Best Bridge

Best Bridge

A grid contains exactly two islands of land (L) separated by water (W). Return the minimum number of water cells you must turn into land to connect the two islands (the length of the shortest bridge).

bestBridge(grid)

Input format: rows separated by |.

Examples

LWL              // → 1
LWWL             // → 2
LL|WW|LL         // → 1

Walkthrough

Breaking a hard problem into two familiar pieces

This looks intimidating, but it decomposes into two techniques you've already built: flood-filling an island, and BFS for shortest distance across water. The trick is combining them, adapting the BFS to start from many cells at once.

Step one: find and collect one whole island

Scan the grid until you find any land cell — either island works, since both are symmetric. Flood-fill outward exactly as in island counting, but this time collect every cell into a list instead of just marking and discarding. That list is the entirety of "island one," and every cell in it is a valid starting point for reaching island two.

Step two: reframe the bridge question as a shortest-path question

Once you have island one's cells, the question becomes: starting simultaneously from every cell of island one, what's the fewest water-cell steps to reach the other island? Still an unweighted shortest-path question, so BFS is still right — the twist is seeding the queue with the entire first island at distance 0 at once. This is multi-source BFS: since all of island one starts at distance 0, the search measures distance purely in water crossed, not land already owned.
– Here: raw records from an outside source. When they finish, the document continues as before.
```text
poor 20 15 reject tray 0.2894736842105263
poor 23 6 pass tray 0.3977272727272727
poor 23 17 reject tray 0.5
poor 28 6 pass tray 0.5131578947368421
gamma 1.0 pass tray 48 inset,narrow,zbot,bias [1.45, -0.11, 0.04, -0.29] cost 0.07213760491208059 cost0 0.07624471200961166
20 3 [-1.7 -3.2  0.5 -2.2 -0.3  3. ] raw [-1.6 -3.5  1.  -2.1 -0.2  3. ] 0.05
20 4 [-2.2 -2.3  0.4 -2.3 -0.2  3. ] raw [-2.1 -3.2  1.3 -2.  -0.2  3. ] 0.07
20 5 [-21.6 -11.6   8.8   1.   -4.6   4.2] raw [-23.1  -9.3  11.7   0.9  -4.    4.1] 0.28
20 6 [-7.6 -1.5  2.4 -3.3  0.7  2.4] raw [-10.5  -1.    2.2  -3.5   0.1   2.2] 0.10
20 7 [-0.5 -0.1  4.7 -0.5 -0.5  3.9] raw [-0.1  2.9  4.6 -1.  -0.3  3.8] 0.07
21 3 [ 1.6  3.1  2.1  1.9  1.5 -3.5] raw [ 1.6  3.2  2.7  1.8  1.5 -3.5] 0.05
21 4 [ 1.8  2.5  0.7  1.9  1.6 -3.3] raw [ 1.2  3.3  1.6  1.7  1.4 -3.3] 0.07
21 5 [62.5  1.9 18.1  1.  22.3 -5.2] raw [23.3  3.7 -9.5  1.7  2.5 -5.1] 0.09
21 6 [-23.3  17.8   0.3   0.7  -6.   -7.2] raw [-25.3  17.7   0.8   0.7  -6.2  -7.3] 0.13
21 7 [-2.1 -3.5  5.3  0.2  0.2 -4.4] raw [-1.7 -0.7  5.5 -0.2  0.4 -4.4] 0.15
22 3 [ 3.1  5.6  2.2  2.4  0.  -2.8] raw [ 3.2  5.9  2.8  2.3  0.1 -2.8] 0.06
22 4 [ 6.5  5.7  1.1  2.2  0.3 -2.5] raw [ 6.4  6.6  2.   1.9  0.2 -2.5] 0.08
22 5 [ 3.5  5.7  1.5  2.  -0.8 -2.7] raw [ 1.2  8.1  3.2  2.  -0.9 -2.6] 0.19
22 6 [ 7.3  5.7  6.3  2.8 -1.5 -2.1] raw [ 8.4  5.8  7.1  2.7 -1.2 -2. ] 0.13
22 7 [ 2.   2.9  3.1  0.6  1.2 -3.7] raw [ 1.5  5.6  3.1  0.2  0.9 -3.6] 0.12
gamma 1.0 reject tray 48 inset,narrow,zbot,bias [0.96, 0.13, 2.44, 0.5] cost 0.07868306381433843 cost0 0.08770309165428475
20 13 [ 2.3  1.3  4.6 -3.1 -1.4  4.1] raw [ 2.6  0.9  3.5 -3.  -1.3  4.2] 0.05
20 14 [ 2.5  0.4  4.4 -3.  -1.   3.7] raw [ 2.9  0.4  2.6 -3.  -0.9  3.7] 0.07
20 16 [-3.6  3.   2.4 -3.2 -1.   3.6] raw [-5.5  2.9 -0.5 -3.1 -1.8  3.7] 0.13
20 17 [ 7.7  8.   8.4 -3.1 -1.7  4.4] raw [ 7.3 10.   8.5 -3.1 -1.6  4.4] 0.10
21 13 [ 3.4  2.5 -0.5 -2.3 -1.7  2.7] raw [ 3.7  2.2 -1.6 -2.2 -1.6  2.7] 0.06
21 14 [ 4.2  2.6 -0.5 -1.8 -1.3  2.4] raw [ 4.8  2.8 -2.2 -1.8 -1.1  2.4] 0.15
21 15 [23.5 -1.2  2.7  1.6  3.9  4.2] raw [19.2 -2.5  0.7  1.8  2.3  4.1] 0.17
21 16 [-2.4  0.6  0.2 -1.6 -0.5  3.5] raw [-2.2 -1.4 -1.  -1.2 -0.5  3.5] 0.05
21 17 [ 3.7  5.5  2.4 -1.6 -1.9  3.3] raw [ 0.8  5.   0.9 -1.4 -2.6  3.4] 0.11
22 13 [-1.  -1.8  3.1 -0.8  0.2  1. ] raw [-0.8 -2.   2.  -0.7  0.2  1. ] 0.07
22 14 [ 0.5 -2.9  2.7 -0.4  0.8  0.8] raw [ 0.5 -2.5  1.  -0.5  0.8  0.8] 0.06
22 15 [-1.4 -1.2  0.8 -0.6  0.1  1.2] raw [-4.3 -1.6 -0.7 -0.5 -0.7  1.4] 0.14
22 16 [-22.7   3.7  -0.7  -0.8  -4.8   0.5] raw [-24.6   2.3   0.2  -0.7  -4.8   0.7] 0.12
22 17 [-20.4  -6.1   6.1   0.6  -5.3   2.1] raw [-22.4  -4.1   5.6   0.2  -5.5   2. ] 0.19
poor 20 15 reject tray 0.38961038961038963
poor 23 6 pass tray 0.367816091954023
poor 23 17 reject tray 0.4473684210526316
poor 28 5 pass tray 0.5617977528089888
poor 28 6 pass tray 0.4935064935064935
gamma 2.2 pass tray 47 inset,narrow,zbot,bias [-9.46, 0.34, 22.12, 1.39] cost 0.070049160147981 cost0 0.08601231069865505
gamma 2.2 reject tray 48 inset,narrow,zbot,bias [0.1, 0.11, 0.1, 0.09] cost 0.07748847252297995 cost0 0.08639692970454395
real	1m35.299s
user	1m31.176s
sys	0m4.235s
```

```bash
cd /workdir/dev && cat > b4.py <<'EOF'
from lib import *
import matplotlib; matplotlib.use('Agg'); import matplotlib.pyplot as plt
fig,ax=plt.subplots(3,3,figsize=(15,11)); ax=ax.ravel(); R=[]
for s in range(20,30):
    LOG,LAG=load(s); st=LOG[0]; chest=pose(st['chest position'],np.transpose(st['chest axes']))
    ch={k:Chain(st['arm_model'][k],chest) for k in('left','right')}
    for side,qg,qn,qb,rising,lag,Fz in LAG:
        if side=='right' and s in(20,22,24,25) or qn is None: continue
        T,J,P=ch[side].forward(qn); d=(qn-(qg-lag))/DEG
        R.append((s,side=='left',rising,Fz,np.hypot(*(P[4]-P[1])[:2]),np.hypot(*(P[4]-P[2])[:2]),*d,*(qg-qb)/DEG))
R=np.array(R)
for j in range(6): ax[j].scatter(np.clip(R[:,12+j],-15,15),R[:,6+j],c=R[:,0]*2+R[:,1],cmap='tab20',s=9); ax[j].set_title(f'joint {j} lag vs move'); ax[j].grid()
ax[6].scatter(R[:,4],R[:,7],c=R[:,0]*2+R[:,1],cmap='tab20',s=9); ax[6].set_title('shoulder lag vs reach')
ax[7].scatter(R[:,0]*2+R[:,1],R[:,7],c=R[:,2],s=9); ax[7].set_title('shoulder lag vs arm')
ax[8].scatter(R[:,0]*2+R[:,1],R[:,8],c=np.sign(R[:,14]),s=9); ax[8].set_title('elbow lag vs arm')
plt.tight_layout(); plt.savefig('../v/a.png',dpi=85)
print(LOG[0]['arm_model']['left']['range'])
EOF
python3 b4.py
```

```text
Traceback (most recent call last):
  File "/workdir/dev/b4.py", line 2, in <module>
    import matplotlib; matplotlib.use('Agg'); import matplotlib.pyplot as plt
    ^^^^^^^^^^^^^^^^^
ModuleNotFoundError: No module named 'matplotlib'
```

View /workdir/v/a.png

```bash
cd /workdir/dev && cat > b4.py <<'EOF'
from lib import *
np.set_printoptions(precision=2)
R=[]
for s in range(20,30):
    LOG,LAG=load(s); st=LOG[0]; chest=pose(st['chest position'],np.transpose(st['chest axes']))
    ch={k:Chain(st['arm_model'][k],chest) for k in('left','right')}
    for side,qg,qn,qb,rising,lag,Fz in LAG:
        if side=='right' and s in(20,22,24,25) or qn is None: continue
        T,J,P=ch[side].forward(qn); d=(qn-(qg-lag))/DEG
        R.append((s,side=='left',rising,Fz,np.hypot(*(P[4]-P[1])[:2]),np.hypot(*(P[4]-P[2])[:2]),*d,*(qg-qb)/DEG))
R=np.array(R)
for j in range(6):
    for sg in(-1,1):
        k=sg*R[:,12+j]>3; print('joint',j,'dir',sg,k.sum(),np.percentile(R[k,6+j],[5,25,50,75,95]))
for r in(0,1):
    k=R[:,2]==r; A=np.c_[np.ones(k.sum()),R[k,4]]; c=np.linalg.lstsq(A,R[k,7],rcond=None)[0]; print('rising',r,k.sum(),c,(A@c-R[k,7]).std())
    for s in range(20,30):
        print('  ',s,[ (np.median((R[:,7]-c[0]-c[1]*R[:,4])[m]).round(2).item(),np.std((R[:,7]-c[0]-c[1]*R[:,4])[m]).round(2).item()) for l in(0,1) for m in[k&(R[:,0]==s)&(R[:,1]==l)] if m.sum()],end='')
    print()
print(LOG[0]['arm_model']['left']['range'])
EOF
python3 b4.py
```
Why multi-source BFS still guarantees the shortest bridge

BFS's ring-by-ring expansion holds regardless of how many starting points you seed — it still explores all cells at true distance 1 from any source before distance 2, and so on. So the first time the frontier reaches a land cell not part of the original island (necessarily the second island), the water steps taken is the shortest possible bridge.

Why you mark the whole first island visited before starting the BFS

Since every cell of island one is already "free" (distance 0), mark them all visited before the BFS begins, so the search doesn't waste time on movement within the first island or re-add its cells to the queue.